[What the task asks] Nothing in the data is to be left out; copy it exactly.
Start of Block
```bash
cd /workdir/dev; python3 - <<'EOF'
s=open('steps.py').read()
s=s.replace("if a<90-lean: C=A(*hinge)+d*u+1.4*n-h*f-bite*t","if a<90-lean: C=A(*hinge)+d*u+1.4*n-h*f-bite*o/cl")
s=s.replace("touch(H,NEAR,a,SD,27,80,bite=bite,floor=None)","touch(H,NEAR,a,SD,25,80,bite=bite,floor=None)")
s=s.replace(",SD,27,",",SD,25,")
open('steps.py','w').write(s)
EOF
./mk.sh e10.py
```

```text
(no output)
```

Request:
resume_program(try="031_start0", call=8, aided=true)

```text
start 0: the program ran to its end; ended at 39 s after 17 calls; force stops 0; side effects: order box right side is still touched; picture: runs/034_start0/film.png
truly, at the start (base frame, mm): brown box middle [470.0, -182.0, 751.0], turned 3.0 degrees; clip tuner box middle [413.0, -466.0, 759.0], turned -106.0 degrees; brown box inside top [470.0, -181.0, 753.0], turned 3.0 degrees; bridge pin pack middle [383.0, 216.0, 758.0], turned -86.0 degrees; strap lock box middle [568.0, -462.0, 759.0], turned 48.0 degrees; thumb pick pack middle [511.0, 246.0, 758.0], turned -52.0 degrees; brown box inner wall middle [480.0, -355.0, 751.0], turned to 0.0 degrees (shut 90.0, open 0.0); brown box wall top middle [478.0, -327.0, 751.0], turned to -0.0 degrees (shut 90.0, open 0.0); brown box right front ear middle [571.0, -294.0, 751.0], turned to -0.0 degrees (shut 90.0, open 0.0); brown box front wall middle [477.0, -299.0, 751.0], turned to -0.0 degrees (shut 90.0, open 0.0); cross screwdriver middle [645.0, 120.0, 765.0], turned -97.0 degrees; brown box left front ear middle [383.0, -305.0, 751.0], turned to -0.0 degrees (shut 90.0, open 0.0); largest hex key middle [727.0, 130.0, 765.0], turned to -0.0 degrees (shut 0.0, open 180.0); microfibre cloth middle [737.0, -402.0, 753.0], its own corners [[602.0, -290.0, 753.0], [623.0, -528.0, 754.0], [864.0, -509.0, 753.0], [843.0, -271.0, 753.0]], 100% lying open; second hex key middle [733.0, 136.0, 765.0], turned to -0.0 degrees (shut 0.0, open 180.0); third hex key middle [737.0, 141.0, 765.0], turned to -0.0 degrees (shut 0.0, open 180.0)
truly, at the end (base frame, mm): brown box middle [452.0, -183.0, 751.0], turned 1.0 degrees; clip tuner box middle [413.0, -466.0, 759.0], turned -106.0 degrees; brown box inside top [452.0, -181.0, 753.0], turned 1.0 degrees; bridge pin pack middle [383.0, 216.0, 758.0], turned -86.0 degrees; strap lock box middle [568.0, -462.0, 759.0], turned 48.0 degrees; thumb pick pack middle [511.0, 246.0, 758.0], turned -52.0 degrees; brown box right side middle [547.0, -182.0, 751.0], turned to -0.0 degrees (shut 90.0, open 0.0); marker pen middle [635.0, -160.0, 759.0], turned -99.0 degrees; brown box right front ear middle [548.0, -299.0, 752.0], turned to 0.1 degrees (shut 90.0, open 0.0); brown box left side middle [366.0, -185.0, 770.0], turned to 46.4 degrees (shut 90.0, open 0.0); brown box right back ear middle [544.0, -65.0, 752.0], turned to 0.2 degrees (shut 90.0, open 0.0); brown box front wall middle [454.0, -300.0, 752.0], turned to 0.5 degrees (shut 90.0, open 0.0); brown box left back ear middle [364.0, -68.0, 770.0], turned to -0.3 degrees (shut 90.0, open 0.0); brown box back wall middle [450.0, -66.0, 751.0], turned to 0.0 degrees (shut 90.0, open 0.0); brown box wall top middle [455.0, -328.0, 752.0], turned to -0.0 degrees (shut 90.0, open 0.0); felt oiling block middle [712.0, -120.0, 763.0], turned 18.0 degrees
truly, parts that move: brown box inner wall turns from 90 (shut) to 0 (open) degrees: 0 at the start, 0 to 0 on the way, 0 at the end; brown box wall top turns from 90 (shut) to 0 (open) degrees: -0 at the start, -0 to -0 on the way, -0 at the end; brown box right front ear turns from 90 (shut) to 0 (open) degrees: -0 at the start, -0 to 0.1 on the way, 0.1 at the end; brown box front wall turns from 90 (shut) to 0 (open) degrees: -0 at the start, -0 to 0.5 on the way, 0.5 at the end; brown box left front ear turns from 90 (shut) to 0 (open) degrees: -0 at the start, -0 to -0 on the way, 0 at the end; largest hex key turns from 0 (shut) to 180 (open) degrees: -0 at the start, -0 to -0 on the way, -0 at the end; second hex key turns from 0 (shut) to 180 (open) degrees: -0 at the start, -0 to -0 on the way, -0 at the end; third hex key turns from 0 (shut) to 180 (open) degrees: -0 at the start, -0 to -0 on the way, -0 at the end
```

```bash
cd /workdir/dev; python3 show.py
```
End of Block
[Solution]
```bash
cd /workdir/dev; python3 - <<'EOF'
s=open('steps.py').read()
s=s.replace("if a<90-lean: C=A(*hinge)+d*u+1.4*n-h*f-bite*t","if a<90-lean: C=A(*hinge)+d*u+1.4*n-h*f-bite*o/cl")
s=s.replace("touch(H,NEAR,a,SD,27,80,bite=bite,floor=None)","touch(H,NEAR,a,SD,25,80,bite=bite,floor=None)")
s=s.replace(",SD,27,",",SD,25,")
open('steps.py','w').write(s)
EOF
./mk.sh e10.py
```

```text
(no output)
```

Request:
resume_program(try="031_start0", call=8, aided=true)

```text
start 0: the program ran to its end; ended at 39 s after 17 calls; force stops 0; side effects: order box right side is still touched; picture: runs/034_start0/film.png
truly, at the start (base frame, mm): brown box middle [470.0, -182.0, 751.0], turned 3.0 degrees; clip tuner box middle [413.0, -466.0, 759.0], turned -106.0 degrees; brown box inside top [470.0, -181.0, 753.0], turned 3.0 degrees; bridge pin pack middle [383.0, 216.0, 758.0], turned -86.0 degrees; strap lock box middle [568.0, -462.0, 759.0], turned 48.0 degrees; thumb pick pack middle [511.0, 246.0, 758.0], turned -52.0 degrees; brown box inner wall middle [480.0, -355.0, 751.0], turned to 0.0 degrees (shut 90.0, open 0.0); brown box wall top middle [478.0, -327.0, 751.0], turned to -0.0 degrees (shut 90.0, open 0.0); brown box right front ear middle [571.0, -294.0, 751.0], turned to -0.0 degrees (shut 90.0, open 0.0); brown box front wall middle [477.0, -299.0, 751.0], turned to -0.0 degrees (shut 90.0, open 0.0); cross screwdriver middle [645.0, 120.0, 765.0], turned -97.0 degrees; brown box left front ear middle [383.0, -305.0, 751.0], turned to -0.0 degrees (shut 90.0, open 0.0); largest hex key middle [727.0, 130.0, 765.0], turned to -0.0 degrees (shut 0.0, open 180.0); microfibre cloth middle [737.0, -402.0, 753.0], its own corners [[602.0, -290.0, 753.0], [623.0, -528.0, 754.0], [864.0, -509.0, 753.0], [843.0, -271.0, 753.0]], 100% lying open; second hex key middle [733.0, 136.0, 765.0], turned to -0.0 degrees (shut 0.0, open 180.0); third hex key middle [737.0, 141.0, 765.0], turned to -0.0 degrees (shut 0.0, open 180.0)
truly, at the end (base frame, mm): brown box middle [452.0, -183.0, 751.0], turned 1.0 degrees; clip tuner box middle [413.0, -466.0, 759.0], turned -106.0 degrees; brown box inside top [452.0, -181.0, 753.0], turned 1.0 degrees; bridge pin pack middle [383.0, 216.0, 758.0], turned -86.0 degrees; strap lock box middle [568.0, -462.0, 759.0], turned 48.0 degrees; thumb pick pack middle [511.0, 246.0, 758.0], turned -52.0 degrees; brown box right side middle [547.0, -182.0, 751.0], turned to -0.0 degrees (shut 90.0, open 0.0); marker pen middle [635.0, -160.0, 759.0], turned -99.0 degrees; brown box right front ear middle [548.0, -299.0, 752.0], turned to 0.1 degrees (shut 90.0, open 0.0); brown box left side middle [366.0, -185.0, 770.0], turned to 46.4 degrees (shut 90.0, open 0.0); brown box right back ear middle [544.0, -65.0, 752.0], turned to 0.2 degrees (shut 90.0, open 0.0); brown box front wall middle [454.0, -300.0, 752.0], turned to 0.5 degrees (shut 90.0, open 0.0); brown box left back ear middle [364.0, -68.0, 770.0], turned to -0.3 degrees (shut 90.0, open 0.0); brown box back wall middle [450.0, -66.0, 751.0], turned to 0.0 degrees (shut 90.0, open 0.0); brown box wall top middle [455.0, -328.0, 752.0], turned to -0.0 degrees (shut 90.0, open 0.0); felt oiling block middle [712.0, -120.0, 763.0], turned 18.0 degrees
truly, parts that move: brown box inner wall turns from 90 (shut) to 0 (open) degrees: 0 at the start, 0 to 0 on the way, 0 at the end; brown box wall top turns from 90 (shut) to 0 (open) degrees: -0 at the start, -0 to -0 on the way, -0 at the end; brown box right front ear turns from 90 (shut) to 0 (open) degrees: -0 at the start, -0 to 0.1 on the way, 0.1 at the end; brown box front wall turns from 90 (shut) to 0 (open) degrees: -0 at the start, -0 to 0.5 on the way, 0.5 at the end; brown box left front ear turns from 90 (shut) to 0 (open) degrees: -0 at the start, -0 to -0 on the way, 0 at the end; largest hex key turns from 0 (shut) to 180 (open) degrees: -0 at the start, -0 to -0 on the way, -0 at the end; second hex key turns from 0 (shut) to 180 (open) degrees: -0 at the start, -0 to -0 on the way, -0 at the end; third hex key turns from 0 (shut) to 180 (open) degrees: -0 at the start, -0 to -0 on the way, -0 at the end
```

```bash
cd /workdir/dev; python3 show.py
```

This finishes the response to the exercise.